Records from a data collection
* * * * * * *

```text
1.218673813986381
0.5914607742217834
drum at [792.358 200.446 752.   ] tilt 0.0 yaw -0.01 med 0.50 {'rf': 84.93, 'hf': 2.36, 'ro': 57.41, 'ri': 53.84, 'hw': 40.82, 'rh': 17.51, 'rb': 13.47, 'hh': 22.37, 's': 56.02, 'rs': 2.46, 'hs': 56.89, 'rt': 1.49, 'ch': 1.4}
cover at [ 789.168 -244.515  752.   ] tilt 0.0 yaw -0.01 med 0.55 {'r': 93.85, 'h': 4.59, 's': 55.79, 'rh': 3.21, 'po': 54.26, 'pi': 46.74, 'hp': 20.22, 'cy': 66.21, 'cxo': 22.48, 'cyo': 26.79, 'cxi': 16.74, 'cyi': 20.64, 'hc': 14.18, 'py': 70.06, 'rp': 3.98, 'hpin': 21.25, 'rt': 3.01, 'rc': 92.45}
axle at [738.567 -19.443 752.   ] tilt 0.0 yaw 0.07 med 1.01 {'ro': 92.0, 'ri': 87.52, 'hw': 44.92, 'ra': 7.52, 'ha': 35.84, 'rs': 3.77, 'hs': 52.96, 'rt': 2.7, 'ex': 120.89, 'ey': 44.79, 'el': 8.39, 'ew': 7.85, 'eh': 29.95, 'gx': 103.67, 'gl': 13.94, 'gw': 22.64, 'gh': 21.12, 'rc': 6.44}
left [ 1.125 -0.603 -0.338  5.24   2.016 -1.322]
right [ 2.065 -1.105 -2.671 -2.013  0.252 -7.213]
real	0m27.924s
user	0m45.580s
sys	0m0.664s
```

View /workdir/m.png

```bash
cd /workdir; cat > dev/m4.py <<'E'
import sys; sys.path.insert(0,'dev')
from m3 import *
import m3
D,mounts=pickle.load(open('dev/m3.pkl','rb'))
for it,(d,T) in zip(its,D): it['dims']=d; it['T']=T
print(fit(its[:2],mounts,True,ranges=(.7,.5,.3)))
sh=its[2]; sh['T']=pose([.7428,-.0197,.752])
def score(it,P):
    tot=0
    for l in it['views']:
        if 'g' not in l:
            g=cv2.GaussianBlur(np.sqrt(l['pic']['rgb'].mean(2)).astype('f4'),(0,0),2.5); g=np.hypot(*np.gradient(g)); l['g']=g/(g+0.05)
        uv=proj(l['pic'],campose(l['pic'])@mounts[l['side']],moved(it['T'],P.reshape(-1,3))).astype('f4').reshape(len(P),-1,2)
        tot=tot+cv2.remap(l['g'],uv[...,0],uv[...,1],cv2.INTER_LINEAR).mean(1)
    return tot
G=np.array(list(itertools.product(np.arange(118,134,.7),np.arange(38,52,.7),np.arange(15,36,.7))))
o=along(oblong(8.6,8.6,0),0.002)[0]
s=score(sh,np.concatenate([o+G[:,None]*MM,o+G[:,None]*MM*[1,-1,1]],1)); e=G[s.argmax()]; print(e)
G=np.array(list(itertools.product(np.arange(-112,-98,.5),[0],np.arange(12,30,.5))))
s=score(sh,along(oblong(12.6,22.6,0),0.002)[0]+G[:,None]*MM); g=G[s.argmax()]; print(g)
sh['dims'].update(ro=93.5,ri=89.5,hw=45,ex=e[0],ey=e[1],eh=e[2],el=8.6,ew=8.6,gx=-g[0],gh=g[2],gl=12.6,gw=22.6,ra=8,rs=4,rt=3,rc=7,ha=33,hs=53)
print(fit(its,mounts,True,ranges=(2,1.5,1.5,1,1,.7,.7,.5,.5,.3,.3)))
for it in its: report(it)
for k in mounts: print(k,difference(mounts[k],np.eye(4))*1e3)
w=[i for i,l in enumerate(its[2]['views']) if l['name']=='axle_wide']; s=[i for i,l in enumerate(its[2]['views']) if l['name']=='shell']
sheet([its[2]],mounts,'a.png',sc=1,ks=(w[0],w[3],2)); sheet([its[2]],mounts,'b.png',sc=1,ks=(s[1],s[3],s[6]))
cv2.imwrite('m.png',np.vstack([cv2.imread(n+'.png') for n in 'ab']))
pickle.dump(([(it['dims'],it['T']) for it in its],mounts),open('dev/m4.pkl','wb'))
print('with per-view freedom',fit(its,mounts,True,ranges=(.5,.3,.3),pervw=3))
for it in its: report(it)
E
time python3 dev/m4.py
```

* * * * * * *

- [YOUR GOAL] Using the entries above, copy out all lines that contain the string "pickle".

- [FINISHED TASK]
D,mounts=pickle.load(open('dev/m3.pkl','rb'))
pickle.dump(([(it['dims'],it['T']) for it in its],mounts),open('dev/m4.pkl','wb'))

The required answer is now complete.